A biography is a line, or rather, a broken line—the hieroglyph of a life, however crude—a bum’s only property. They protect and cherish their stories about themselves as in ancient times people protected and refined sacred narratives. The story of what happened to them is that irredeemable coin, which they use, as a matter of course, to pay for a place among their own kind, to share a smoke, alcohol, food, warmth. And the more solidly, unexpectedly, opulently put together their wagon, the more flourishes and details to the hieroglyph, the higher the price it fetches. Those who are silent, incapable of coherent speech, of being interesting, beguiling, bemusing, survive only according to their own strength and health, or lack thereof. Others call these bums “morsels.”

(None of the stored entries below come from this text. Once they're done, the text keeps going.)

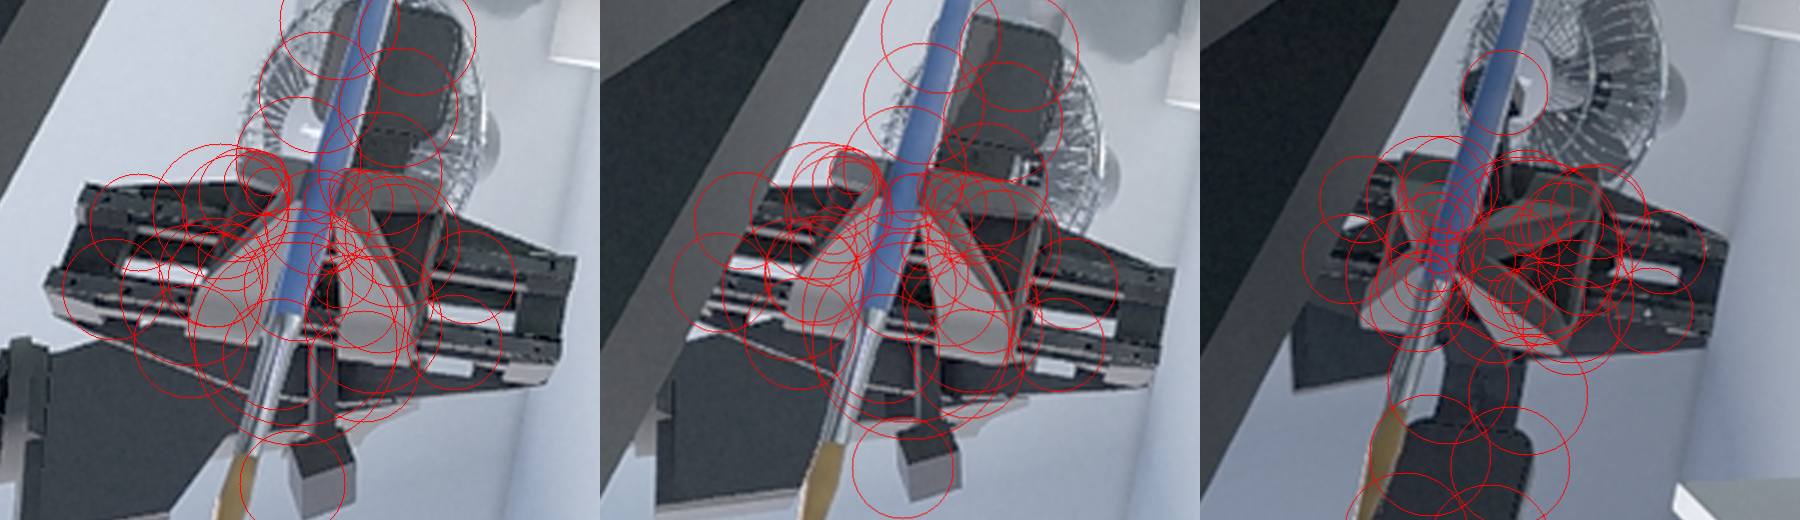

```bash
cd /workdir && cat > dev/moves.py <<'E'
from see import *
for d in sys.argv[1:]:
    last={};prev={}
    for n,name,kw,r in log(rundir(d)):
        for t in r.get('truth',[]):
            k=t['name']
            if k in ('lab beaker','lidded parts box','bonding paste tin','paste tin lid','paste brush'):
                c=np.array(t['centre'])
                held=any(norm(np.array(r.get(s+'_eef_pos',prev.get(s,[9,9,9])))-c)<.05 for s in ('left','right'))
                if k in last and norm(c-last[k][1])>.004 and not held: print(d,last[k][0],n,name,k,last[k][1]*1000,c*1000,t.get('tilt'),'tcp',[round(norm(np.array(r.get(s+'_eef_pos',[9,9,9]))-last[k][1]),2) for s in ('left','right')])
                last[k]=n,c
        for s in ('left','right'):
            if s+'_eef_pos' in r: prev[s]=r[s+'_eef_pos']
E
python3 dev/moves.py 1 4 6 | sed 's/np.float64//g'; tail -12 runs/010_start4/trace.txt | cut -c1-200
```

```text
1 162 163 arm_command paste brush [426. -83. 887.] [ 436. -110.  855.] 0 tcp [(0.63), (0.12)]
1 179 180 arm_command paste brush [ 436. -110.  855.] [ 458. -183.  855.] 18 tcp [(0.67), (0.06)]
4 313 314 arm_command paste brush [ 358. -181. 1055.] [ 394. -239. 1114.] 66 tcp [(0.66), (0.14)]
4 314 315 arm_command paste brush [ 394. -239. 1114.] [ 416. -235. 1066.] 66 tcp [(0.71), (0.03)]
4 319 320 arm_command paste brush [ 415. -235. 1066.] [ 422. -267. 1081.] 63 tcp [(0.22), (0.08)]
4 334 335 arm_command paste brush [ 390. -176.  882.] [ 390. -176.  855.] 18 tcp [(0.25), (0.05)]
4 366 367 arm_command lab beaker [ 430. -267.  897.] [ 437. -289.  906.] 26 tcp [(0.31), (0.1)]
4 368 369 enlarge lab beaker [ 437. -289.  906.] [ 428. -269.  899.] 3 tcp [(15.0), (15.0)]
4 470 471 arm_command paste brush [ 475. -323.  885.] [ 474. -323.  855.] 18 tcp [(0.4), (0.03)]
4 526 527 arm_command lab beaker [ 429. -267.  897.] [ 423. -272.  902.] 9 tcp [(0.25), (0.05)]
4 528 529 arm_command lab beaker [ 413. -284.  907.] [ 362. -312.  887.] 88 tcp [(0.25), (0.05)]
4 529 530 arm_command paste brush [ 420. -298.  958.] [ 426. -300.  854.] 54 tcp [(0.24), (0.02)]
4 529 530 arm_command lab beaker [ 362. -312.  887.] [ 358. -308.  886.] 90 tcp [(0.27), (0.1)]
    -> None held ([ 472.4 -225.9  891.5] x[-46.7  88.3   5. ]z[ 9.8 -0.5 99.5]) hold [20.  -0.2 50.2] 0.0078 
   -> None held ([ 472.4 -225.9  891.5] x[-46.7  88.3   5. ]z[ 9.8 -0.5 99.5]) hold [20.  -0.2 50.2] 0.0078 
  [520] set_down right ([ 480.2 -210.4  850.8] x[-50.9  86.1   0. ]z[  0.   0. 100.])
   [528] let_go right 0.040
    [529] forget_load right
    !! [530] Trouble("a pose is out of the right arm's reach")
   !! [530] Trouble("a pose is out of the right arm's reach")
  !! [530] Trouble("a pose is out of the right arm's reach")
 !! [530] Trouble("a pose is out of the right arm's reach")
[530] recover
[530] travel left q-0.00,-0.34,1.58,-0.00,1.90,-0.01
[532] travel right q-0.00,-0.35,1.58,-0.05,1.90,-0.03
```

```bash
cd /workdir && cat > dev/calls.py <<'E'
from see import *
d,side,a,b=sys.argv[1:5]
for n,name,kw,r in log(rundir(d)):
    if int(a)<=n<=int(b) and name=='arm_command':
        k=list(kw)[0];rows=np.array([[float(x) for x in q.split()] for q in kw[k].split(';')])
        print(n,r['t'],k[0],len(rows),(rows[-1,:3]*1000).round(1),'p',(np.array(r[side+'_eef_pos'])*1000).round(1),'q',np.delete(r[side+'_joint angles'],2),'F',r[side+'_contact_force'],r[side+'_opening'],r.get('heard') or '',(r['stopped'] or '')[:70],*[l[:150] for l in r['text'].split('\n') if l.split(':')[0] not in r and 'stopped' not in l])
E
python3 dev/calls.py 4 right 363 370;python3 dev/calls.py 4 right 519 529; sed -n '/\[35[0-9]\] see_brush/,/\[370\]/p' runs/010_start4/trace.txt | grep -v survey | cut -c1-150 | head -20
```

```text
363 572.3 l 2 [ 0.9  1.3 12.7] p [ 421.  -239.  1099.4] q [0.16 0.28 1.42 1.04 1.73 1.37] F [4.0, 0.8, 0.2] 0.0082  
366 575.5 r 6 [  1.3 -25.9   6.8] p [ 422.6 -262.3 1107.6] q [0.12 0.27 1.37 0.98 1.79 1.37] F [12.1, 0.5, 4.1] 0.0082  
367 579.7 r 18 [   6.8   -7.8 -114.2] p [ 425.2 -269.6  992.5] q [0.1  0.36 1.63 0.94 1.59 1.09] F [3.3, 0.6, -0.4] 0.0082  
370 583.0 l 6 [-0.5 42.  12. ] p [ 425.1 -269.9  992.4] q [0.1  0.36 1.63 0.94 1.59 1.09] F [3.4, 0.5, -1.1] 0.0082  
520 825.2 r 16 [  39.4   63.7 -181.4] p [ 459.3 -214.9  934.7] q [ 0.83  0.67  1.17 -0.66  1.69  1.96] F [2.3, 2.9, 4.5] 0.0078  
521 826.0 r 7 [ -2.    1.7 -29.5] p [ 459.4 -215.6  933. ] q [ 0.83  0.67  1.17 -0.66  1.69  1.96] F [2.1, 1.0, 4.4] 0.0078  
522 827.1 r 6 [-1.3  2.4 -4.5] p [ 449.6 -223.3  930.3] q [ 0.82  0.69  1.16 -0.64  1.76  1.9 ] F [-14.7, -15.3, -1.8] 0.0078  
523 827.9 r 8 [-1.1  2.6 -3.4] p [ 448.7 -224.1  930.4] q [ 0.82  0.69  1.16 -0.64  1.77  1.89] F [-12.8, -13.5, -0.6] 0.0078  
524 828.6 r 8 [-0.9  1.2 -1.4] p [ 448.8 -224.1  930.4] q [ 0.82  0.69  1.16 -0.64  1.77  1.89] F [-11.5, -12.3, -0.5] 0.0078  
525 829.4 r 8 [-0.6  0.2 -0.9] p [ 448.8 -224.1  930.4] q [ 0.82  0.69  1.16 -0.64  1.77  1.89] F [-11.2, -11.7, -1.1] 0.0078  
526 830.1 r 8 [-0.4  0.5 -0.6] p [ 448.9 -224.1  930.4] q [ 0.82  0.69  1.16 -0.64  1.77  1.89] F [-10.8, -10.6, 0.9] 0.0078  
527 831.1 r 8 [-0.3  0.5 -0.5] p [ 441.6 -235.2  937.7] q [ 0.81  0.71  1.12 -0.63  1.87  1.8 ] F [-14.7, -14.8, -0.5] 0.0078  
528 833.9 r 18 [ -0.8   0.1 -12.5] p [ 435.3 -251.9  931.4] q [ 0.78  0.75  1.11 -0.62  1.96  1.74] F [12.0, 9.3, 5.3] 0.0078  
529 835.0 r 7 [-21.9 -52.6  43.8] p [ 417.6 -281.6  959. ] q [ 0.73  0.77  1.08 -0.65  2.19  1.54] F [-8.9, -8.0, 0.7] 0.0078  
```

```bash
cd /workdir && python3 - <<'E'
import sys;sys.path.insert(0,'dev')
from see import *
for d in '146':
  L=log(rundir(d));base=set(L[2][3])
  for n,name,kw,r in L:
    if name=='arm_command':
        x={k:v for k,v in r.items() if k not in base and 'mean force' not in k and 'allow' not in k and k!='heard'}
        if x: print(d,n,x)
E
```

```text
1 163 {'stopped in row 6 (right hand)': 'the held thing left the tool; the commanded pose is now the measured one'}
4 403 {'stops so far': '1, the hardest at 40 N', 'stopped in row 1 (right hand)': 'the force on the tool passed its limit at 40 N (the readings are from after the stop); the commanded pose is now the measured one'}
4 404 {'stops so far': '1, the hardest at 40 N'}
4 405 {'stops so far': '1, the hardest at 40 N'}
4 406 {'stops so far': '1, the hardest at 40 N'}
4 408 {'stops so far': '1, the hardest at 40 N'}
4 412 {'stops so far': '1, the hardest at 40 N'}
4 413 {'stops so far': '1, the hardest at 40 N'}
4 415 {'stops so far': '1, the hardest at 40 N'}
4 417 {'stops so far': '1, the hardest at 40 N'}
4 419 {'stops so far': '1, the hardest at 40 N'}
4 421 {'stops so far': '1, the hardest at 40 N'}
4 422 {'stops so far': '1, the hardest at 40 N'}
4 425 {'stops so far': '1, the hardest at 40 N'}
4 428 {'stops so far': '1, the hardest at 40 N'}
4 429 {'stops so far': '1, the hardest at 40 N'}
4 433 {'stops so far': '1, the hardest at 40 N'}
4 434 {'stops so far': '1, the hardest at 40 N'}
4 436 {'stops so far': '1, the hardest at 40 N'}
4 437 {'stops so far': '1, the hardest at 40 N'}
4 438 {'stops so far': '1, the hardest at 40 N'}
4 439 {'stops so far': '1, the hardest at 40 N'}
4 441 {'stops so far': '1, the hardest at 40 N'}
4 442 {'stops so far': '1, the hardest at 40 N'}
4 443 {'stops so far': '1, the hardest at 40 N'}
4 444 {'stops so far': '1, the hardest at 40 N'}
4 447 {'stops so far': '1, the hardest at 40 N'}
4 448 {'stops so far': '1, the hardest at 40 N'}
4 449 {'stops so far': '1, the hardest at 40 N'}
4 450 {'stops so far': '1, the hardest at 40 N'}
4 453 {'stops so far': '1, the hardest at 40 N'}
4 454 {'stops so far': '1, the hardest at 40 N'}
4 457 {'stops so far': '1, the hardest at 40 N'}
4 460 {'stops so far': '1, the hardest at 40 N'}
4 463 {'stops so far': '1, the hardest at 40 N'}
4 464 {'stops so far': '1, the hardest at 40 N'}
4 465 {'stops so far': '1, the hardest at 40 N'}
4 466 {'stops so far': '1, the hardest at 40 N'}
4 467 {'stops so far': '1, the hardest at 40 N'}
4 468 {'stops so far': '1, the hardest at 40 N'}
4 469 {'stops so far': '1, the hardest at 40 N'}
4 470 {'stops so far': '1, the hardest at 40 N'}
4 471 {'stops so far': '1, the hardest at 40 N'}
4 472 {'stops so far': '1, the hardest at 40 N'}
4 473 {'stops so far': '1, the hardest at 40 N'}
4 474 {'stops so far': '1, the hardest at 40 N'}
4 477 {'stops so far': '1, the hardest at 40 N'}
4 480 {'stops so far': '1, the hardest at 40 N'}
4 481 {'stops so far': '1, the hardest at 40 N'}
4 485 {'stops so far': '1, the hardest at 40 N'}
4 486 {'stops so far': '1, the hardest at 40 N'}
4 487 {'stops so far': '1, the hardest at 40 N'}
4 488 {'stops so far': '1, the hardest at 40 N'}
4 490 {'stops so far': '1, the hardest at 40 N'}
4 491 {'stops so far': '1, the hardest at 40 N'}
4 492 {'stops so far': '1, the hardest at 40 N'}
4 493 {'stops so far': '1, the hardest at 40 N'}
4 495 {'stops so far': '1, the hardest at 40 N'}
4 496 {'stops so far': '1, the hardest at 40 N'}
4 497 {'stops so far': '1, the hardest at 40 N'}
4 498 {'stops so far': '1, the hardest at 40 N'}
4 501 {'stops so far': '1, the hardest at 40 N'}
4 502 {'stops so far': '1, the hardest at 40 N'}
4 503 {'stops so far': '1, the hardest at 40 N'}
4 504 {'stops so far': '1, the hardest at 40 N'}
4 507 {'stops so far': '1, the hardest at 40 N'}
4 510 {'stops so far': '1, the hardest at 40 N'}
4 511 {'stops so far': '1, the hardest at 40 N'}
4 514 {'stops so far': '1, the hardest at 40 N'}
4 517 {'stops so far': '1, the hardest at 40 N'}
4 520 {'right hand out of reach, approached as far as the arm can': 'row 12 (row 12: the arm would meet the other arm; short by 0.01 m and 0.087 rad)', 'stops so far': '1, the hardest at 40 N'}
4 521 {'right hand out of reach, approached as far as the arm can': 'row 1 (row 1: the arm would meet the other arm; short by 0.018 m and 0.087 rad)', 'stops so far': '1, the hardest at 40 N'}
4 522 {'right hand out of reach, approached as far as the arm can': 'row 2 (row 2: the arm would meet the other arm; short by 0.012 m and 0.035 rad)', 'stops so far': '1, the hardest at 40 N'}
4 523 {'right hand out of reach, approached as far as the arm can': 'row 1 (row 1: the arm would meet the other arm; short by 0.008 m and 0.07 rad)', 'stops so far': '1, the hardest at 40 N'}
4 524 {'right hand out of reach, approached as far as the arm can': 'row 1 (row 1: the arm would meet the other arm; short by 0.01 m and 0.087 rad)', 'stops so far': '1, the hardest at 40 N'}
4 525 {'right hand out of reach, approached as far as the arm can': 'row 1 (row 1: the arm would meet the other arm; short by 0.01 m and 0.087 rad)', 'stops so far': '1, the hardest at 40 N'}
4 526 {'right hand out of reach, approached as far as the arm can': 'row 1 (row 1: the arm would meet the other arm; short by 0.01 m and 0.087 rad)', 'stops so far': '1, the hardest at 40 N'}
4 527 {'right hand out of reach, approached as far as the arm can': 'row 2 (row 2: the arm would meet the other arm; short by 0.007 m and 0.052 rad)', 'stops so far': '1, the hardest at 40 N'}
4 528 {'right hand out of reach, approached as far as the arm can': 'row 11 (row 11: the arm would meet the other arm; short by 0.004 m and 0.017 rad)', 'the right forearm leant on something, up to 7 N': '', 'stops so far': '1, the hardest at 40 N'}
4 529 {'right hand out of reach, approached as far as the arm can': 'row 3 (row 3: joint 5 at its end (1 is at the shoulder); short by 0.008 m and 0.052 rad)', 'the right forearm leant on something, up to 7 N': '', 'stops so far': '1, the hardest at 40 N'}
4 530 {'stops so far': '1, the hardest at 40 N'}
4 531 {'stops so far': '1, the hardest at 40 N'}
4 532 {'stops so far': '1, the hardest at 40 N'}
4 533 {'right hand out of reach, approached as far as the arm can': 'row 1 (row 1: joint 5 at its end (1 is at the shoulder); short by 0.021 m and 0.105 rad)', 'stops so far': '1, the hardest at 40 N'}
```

It’s not the case that those who have never read a newspaper or watched TV have a more genuine understanding of the world. But the myths that feed their delusions are as unique as their origins. By first following one whimsical fairy-tale, then some other artlessly implausible impulse, you illumine a striking truth about the world. Although it will—like all truth—be a barbaric projection of a nonexistent verity that nullifies the very concept (the way a shadow often distorts an object’s image beyond recognition), within these constraints it will nonetheless be impossible to ignore, unlike generalizations, which border on lies—categories imposed from without rather than born within.

For example, where else could you hear what Vadya would tell a new acquaintance right off the top of his head. That there was an old man in Gagra, a terrifying guy, whose hands seemed not to be his own, black as coal, and, though gangrenous, he could bend them deftly, into a death grip, pull out his throat with two fingers if he wanted to, just so that this old man, a Greek or something, could then disentangle it. He could tell you how the birthmark on Gorbachev’s forehead grew and grew to the point that it grew into Russia itself. Here, if you look at a globe—the shape and size match perfectly, one to one. It was only after the birthmark had fully grown that Gorbachev lost power. And now whoever rips it off his forehead will rule Russia.

And, after a pause, he added:

“There were lots of Greeks who hung around this old guy hoping to kiss his hand. Saw it with my own eyes. But he wouldn’t let just anyone do it, not everyone was worthy. And if you did kiss his hand, then no part of your body would ever decay in your lifetime, like a spell,” Vadya began to gnaw on his fingernails.

“So did you kiss it?”

“Nope. Never got to. The old man wouldn’t allow it. That’s how it goes,” sighed Vadya.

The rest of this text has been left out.